Muitos dizem que sorte é destino. Outros dizem que sorte é estar no lugar certo, no momento certo, com a pessoa certa. Outros ainda afirmam que sorte é um conjunto de coincidências felizes.
Eu fico com a primeira hipótese: sorte é destino.
Sorte não é para quem quer, mas para quem tem. Não adianta espernear. Uns têm, outros não.
Às vezes, muda tudo, e o que parecia ser a maior sorte do mundo acaba se mostrando uma grande fatalidade. Mas isso faz parte desse mundo cheio de mistérios insondáveis que habitamos.
Posso dar alguns exemplos que me vêm à lembrança. Mas vou citar apenas um caso.

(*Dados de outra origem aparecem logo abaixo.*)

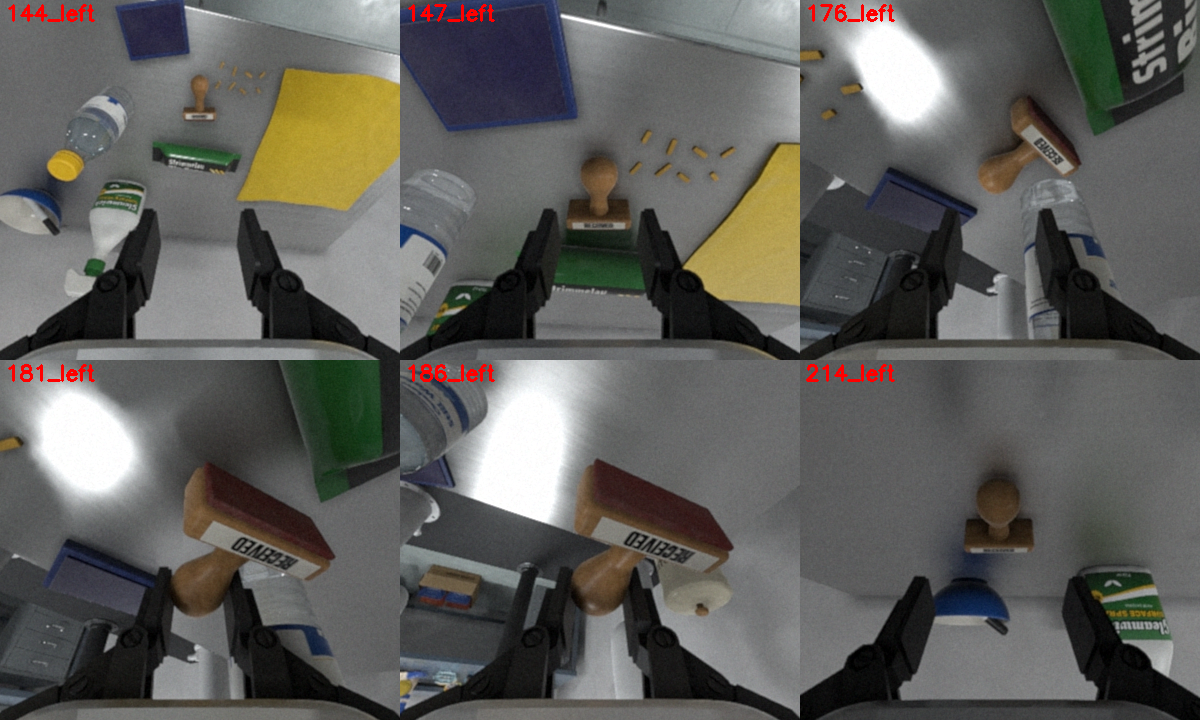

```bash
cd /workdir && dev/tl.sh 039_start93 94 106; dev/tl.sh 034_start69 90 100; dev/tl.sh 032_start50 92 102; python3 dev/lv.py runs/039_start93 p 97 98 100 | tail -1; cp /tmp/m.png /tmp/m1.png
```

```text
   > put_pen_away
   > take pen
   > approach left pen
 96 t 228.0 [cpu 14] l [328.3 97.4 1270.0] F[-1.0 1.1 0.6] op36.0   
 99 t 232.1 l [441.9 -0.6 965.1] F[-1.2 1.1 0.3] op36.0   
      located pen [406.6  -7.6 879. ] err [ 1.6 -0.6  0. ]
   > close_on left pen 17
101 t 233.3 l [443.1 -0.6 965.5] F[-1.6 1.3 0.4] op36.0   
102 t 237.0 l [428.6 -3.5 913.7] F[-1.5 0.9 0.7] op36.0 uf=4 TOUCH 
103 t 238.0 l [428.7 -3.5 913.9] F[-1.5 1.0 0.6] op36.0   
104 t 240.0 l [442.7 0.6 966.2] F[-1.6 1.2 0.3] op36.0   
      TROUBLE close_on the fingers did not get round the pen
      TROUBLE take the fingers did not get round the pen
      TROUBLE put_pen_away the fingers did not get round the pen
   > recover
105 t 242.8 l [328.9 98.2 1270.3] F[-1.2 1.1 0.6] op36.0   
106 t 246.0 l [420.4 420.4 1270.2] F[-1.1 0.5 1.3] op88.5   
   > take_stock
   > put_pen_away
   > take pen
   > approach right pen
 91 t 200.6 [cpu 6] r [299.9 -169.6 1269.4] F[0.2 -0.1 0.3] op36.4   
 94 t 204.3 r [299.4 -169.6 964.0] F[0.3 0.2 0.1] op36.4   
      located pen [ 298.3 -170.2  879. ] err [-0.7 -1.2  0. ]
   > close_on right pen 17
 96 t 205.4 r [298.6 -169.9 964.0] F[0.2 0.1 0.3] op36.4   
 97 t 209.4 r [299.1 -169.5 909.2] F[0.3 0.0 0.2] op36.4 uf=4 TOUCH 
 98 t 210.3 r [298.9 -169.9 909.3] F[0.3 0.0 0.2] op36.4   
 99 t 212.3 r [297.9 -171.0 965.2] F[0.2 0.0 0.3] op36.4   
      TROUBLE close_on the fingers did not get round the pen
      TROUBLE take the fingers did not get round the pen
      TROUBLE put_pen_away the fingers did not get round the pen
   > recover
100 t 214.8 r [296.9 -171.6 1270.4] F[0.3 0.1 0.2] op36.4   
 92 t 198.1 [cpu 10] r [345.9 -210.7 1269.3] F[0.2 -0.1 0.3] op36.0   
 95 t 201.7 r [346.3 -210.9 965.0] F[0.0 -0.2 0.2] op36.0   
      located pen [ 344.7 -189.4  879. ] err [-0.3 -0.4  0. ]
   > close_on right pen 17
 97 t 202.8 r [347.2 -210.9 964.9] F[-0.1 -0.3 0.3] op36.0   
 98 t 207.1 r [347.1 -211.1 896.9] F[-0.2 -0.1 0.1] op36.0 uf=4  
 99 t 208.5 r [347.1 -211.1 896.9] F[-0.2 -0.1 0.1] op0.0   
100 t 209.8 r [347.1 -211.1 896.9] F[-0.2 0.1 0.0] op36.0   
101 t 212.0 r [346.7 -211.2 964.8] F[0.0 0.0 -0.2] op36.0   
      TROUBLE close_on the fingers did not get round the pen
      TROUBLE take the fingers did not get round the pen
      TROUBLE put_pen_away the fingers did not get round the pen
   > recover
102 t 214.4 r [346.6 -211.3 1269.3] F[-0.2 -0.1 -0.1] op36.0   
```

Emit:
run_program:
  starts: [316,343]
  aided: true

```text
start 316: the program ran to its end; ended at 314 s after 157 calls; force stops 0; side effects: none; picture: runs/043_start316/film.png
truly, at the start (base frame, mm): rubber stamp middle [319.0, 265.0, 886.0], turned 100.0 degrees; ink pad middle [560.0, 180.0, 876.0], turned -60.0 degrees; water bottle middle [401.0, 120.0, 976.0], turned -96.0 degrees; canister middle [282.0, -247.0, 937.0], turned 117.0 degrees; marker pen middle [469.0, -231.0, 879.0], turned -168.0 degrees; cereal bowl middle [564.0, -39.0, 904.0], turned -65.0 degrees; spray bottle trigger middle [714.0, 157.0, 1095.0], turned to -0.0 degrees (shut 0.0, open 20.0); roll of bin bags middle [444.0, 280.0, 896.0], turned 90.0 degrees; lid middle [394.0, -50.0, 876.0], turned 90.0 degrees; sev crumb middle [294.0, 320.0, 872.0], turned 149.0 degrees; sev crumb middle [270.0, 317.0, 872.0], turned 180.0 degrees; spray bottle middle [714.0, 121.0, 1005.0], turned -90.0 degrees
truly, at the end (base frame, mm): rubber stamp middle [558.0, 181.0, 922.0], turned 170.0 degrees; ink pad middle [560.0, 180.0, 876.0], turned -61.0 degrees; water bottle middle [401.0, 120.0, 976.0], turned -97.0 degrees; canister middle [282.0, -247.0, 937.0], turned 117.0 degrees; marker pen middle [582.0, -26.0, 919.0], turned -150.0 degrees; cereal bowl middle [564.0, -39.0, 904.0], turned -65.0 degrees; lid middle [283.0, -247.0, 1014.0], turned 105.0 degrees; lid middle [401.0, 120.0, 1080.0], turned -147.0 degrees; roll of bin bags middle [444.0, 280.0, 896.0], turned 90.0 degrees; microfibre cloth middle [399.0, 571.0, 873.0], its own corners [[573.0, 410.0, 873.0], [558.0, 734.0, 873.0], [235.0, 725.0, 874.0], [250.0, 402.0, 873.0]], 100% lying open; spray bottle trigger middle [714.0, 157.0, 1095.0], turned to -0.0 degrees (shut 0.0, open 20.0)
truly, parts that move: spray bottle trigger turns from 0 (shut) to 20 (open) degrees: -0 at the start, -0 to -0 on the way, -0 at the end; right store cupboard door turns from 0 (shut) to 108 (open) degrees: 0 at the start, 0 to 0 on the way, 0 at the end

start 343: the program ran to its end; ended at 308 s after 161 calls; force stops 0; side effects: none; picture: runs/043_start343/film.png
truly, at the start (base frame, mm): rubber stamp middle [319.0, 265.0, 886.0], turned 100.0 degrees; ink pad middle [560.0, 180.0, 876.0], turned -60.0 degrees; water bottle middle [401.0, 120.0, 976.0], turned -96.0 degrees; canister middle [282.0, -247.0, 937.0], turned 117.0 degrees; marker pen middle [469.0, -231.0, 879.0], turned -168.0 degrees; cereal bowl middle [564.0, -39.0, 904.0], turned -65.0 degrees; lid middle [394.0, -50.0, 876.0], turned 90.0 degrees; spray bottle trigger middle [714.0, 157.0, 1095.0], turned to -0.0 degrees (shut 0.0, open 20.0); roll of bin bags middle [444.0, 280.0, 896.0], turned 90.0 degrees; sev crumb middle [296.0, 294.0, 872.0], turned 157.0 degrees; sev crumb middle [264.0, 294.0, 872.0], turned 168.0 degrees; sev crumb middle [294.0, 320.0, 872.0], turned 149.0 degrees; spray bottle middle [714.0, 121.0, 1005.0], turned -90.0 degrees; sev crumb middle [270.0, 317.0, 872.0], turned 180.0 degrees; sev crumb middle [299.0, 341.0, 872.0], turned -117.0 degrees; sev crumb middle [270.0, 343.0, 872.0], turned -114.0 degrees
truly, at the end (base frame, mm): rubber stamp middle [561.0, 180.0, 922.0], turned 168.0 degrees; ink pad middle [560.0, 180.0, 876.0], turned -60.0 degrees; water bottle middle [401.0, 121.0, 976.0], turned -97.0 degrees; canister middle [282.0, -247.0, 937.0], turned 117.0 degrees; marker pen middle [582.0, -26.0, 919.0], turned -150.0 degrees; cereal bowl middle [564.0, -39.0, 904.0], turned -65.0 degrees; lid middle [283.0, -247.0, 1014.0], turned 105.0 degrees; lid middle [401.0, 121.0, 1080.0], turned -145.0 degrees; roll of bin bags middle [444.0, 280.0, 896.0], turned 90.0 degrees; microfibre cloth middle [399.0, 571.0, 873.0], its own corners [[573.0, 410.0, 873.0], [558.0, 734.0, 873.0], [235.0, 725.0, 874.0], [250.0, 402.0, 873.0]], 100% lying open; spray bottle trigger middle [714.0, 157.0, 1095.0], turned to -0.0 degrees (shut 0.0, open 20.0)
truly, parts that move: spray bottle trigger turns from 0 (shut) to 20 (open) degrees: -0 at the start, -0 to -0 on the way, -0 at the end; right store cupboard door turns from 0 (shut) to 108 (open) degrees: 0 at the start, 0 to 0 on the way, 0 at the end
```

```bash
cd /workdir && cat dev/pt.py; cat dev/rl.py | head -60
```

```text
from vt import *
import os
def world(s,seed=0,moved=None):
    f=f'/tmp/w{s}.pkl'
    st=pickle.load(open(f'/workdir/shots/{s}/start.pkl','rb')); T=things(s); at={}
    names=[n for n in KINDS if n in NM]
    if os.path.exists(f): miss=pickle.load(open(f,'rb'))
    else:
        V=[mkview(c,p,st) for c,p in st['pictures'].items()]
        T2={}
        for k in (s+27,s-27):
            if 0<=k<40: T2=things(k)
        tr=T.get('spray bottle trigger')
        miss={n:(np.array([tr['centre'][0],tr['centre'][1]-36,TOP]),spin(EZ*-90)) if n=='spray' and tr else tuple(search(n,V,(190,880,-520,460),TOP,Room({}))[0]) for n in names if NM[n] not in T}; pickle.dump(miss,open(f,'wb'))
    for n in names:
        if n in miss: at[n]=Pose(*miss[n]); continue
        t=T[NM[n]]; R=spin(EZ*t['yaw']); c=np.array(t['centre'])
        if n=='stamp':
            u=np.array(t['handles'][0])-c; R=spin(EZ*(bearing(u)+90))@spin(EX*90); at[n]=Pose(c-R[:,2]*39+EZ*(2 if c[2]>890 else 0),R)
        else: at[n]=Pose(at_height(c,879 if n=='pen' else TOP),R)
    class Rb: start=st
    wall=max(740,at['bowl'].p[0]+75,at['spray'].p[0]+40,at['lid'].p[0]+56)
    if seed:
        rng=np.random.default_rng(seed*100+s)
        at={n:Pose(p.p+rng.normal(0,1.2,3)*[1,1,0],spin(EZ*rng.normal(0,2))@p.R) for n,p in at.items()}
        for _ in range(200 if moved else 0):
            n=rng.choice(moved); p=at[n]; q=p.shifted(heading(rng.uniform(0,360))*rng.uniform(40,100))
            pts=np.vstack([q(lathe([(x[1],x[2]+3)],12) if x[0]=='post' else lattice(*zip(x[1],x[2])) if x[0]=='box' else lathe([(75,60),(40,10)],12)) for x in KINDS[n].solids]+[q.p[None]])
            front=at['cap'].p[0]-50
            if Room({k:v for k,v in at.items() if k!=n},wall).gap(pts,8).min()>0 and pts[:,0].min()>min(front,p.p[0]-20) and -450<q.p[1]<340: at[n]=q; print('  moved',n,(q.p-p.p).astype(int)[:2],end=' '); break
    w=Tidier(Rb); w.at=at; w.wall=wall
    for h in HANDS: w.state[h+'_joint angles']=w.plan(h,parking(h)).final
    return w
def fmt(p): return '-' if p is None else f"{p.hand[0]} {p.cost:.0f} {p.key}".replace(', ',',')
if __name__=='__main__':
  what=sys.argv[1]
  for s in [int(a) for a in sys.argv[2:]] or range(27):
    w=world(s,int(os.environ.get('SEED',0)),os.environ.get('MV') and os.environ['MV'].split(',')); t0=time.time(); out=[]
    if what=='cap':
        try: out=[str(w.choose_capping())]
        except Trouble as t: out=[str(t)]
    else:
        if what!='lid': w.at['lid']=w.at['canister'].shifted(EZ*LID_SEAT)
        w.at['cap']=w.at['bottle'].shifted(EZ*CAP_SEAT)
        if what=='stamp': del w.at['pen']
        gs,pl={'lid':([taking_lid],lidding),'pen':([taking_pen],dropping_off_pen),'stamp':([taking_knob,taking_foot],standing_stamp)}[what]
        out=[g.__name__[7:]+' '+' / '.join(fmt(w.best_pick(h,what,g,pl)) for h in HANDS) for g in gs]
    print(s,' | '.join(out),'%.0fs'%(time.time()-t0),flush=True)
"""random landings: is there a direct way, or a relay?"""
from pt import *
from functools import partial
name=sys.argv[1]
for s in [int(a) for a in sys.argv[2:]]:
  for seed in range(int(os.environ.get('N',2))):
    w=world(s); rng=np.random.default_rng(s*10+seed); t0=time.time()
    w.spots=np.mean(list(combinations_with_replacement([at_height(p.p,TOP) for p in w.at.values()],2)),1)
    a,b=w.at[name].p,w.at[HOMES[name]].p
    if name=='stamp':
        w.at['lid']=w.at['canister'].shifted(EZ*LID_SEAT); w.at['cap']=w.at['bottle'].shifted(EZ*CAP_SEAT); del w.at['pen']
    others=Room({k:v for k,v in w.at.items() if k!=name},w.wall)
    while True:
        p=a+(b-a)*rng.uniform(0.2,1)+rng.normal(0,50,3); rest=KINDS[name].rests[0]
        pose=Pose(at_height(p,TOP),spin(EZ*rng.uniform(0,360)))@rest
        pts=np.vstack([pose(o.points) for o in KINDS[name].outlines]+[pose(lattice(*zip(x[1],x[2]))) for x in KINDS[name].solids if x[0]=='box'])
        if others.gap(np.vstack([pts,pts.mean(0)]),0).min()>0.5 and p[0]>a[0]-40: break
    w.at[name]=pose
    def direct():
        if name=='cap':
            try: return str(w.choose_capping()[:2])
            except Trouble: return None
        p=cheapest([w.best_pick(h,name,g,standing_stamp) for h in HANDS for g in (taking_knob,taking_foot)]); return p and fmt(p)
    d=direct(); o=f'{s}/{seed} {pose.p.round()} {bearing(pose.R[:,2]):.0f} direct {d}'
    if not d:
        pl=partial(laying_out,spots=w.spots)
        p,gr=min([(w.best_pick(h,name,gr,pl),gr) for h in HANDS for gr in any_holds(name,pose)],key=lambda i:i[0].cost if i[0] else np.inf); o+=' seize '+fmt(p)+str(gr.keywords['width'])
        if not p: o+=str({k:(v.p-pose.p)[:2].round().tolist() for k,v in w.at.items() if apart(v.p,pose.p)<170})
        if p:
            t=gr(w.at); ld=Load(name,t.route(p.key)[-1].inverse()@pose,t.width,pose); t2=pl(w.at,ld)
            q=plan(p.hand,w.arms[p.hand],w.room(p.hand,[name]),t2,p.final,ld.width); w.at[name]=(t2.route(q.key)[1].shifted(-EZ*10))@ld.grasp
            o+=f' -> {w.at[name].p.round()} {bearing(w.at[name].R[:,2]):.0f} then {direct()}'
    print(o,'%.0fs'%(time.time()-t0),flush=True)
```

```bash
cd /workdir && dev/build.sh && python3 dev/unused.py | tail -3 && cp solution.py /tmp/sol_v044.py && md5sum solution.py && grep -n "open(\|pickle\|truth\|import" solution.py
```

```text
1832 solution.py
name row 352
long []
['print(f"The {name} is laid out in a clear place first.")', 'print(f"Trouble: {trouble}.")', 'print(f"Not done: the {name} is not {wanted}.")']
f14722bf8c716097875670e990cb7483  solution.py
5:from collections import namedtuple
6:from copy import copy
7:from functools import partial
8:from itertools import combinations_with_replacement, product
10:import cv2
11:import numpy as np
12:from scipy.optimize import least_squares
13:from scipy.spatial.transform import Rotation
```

Existia um homem chamado Sena. Não era apelido, era sobrenome de família. Esse homem ganhava a vida vendendo frutas, em saquinhos plásticos, na beira da estrada.
Devido a um diabete mal cuidado, ele acabou tendo as duas pernas amputadas... Ficava ali, na beira da estrada, vendendo suas frutinhas. Talvez por piedade, as pessoas compravam. Paravam seus automóveis e pagavam por algumas laranjas, algumas mangas... E ele ia vivendo.
Esse homem amava uma morena de belo corpo. Todo mundo sabia daquela paixão. Mas ela não lhe dava bola, pois quem ia olhar para um pobretão feio, sem as duas pernas, vendedor de limões à beira da estrada?
Então esse homem chamado Sena, fez um joguinho na Mega Sena e aquele era seu dia de “sorte”. Ele ganha tudo, sozinho, algo em torno de cinquenta e tantos milhões de reais. Ou seja, vinte e cinco milhões de dólares.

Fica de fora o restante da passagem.